Installing and Configuring Halite

In this tutorial, we'll walk through installing and setting up Halite. As of 2013-10-12, a packaged version of Halite is not available. In addition, the current version of Halite is considered pre-alpha and is supported only in Salt 0.17 or greater. Additional information is available on GitHub: https://github.com/saltstack/halite

Before beginning this tutorial, ensure that the salt-master is installed. To install the salt-master, please review the installation documentation: http://docs.saltstack.com/topics/installation/index.html

Note

Halite only works with Salt versions greater than 0.17.

Installing Halite Via Package

On CentOS, RHEL, or Fedora:

$ yum install python-halite

Note

By default python-halite only installs CherryPy. If you would like to use a different webserver please review the instructions below to install pip and your server of choice. The package does not modify the master configuration with /etc/salt/master.

Installing Halite Using pip

To begin the installation of Halite from PyPi, you'll need to install pip. The Salt package, as well as the bootstrap, do not install pip by default.

On CentOS, RHEL, or Fedora:

$ yum install python-pip

On Debian:

$ apt-get install python-pip

Once you have pip installed, use it to install halite:

$ pip install -U halite

Depending on the webserver you want to run halite through, you'll need to install that piece as well. On RHEL based distros, use one of the following:

$ pip install cherrypy
$ pip install paste
$ yum install python-devel
$ yum install gcc
$ pip install gevent

On Debian based distributions:

$ pip install CherryPy
$ pip install paste
$ apt-get install gcc
$ apt-get install python-dev
$ apt-get install libevent-dev
$ pip install gevent

Configuring Halite Permissions

Configuring Halite access permissions is easy. By default, you only need to ensure that the @runner group is configured. In the /etc/salt/master file, uncomment and modify the following lines:

external_auth:
  pam:
    testuser:
      - .*
      - '@runner'

Note

You cannot use the root user for pam login; it will fail to authenticate.

Halite uses the runner manage.status to get the status of minions, so runner permissions are required.
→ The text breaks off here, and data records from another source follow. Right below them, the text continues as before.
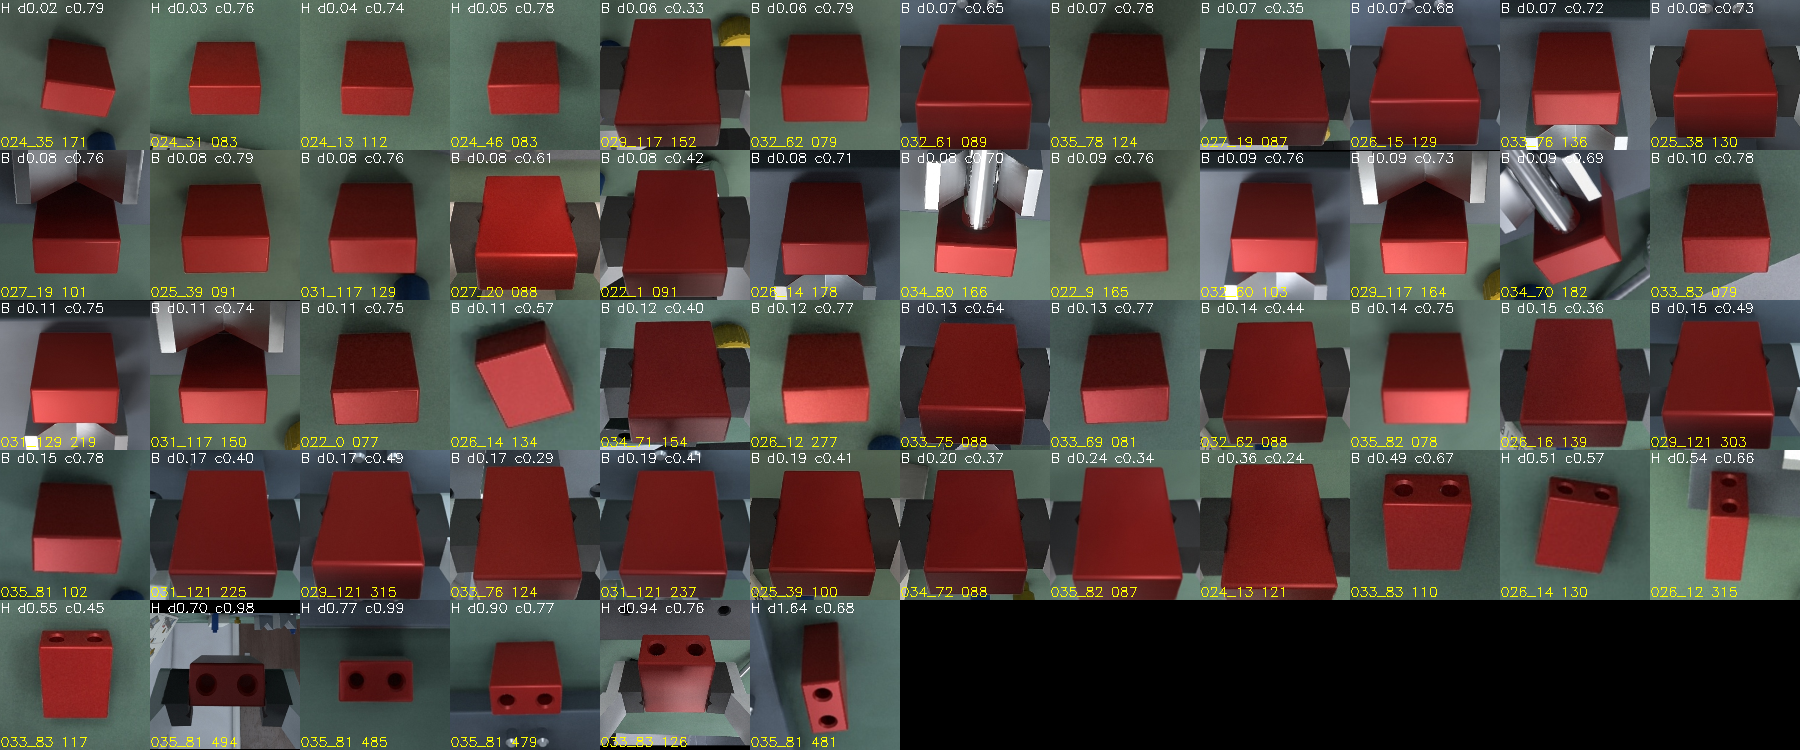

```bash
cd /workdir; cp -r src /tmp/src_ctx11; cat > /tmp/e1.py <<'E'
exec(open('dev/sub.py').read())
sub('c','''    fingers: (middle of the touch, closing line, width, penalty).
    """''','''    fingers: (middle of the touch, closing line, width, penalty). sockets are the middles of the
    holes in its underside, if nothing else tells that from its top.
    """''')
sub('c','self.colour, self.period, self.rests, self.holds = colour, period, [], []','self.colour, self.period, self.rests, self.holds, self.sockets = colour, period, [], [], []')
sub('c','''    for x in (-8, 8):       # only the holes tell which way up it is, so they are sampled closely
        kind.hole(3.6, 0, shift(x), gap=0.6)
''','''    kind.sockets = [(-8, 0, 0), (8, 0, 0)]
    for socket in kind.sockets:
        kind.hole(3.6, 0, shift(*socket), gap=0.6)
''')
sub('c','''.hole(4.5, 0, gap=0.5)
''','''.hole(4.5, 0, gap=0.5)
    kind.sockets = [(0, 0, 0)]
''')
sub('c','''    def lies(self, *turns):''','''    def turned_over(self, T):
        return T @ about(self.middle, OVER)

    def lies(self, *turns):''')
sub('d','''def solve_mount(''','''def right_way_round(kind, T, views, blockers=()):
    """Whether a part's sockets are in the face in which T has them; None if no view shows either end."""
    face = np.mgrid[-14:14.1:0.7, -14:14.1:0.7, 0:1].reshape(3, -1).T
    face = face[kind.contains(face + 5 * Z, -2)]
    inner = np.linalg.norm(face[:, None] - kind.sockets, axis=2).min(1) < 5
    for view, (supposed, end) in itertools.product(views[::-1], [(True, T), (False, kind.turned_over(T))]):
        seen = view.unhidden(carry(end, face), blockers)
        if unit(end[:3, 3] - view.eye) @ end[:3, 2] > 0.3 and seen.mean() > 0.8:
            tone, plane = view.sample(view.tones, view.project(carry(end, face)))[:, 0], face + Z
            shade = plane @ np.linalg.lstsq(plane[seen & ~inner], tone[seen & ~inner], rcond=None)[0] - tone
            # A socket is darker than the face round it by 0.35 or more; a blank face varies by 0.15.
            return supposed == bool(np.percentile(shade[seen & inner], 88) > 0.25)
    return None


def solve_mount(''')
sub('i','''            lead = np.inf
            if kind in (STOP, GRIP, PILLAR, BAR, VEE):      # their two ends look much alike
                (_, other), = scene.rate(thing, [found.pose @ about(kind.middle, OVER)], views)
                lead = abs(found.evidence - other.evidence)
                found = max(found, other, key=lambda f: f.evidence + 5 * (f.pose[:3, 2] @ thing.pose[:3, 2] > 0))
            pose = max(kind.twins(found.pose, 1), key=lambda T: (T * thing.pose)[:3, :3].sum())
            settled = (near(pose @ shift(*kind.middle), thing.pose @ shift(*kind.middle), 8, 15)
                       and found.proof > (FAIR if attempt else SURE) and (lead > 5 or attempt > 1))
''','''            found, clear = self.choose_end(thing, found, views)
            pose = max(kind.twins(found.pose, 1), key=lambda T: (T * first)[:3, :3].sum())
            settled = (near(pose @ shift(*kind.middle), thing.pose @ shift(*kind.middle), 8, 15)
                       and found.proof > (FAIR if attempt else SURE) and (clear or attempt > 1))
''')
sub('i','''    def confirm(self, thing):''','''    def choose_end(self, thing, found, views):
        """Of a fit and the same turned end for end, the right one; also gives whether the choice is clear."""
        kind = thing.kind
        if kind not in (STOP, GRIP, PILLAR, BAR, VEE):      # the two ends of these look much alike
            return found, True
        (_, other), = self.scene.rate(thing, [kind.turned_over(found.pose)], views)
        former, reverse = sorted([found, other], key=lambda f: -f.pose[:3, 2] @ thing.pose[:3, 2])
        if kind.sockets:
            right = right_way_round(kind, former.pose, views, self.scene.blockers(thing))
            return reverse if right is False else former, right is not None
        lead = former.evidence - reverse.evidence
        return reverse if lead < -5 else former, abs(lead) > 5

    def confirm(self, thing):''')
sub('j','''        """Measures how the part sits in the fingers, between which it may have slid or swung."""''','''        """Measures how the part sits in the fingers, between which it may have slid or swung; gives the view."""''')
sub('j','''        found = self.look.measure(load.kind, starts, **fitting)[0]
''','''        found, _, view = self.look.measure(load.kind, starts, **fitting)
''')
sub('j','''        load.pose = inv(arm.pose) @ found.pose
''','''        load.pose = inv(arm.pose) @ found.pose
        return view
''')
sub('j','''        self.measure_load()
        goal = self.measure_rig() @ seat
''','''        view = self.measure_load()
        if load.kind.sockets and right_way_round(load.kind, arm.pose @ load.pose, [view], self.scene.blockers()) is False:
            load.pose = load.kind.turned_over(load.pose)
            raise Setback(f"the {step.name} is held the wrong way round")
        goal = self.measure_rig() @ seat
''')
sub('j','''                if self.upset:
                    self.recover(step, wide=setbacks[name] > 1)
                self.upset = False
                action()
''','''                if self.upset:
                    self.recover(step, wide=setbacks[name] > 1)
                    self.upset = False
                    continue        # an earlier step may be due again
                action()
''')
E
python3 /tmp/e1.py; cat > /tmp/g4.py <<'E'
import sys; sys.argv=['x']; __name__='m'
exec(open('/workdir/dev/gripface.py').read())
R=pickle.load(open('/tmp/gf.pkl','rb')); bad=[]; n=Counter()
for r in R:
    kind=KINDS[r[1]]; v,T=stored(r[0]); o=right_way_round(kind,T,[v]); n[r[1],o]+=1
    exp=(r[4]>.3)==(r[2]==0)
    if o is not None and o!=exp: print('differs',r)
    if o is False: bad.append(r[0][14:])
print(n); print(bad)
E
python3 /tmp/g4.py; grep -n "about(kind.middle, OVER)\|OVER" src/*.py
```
As you can see in this example, the root user has been configured. If you aren't running Halite as the root user, you'll need to modify this value. For example:

external_auth:
  pam:
    mytestuser:
      - .*
      - '@runner'
      - '@wheel'

Currently Halite allows, but does not require, any wheel modules.

Configuring Halite Settings

Once you've configured the permissions for Halite, you'll need to set up the Halite settings in the /etc/salt/master file. Halite supports CherryPy, Paste and Gevent out of the box.

To configure cherrypy, add the following to the bottom of your /etc/salt/master file:

halite:
  level: 'debug'
  server: 'cherrypy'
  host: '0.0.0.0'
  port: '8080'
  cors: False
  tls: True
  certpath: '/etc/pki/tls/certs/localhost.crt'
  keypath: '/etc/pki/tls/certs/localhost.key'
  pempath: '/etc/pki/tls/certs/localhost.pem'

If you wish to use paste:

halite:
  level: 'debug'
  server: 'paste'
  host: '0.0.0.0'
  port: '8080'
  cors: False
  tls: True
  certpath: '/etc/pki/tls/certs/localhost.crt'
  keypath: '/etc/pki/tls/certs/localhost.key'
  pempath: '/etc/pki/tls/certs/localhost.pem'

To use gevent:

halite:
  level: 'debug'
  server: 'gevent'
  host: '0.0.0.0'
  port: '8080'
  cors: False
  tls: True
  certpath: '/etc/pki/tls/certs/localhost.crt'
  keypath: '/etc/pki/tls/certs/localhost.key'
  pempath: '/etc/pki/tls/certs/localhost.pem'

The "cherrypy" and "gevent" servers require the certpath and keypath files to run tls/ssl. The .crt file holds the public cert and the .key file holds the private key. Whereas the "paste" server requires a single .pem file that contains both the cert and key. This can be created simply by concatenating the .crt and .key files.

If you want to use a self-signed cert, you can create one using the Salt.tls module:

Note

You might wish to target only a specific minion. The example below targets all connected minions.

salt '*' tls.create_self_signed_cert test

You can also use salt-call to create a self-signed cert. .. code-block:: bash

salt-call tls.create_self_signed_cert tls

When using self-signed certs, browsers will need approval before accepting the cert. If the web application page has been cached with a non-HTTPS version of the app, then the browser cache will have to be cleared before it will recognize and prompt to accept the self-signed certificate.

Starting Halite

Once you've configured the halite section of your /etc/salt/master, you can restart the salt-master service, and your halite instance will be available. Depending on your configuration, the instance will be available either at http://localhost:8080/app, http://domain:8080/app, or http://123.456.789.012:8080/app .

Note

halite requires an HTML 5 compliant browser.

All logs relating to halite are logged to the default /var/log/salt/master file.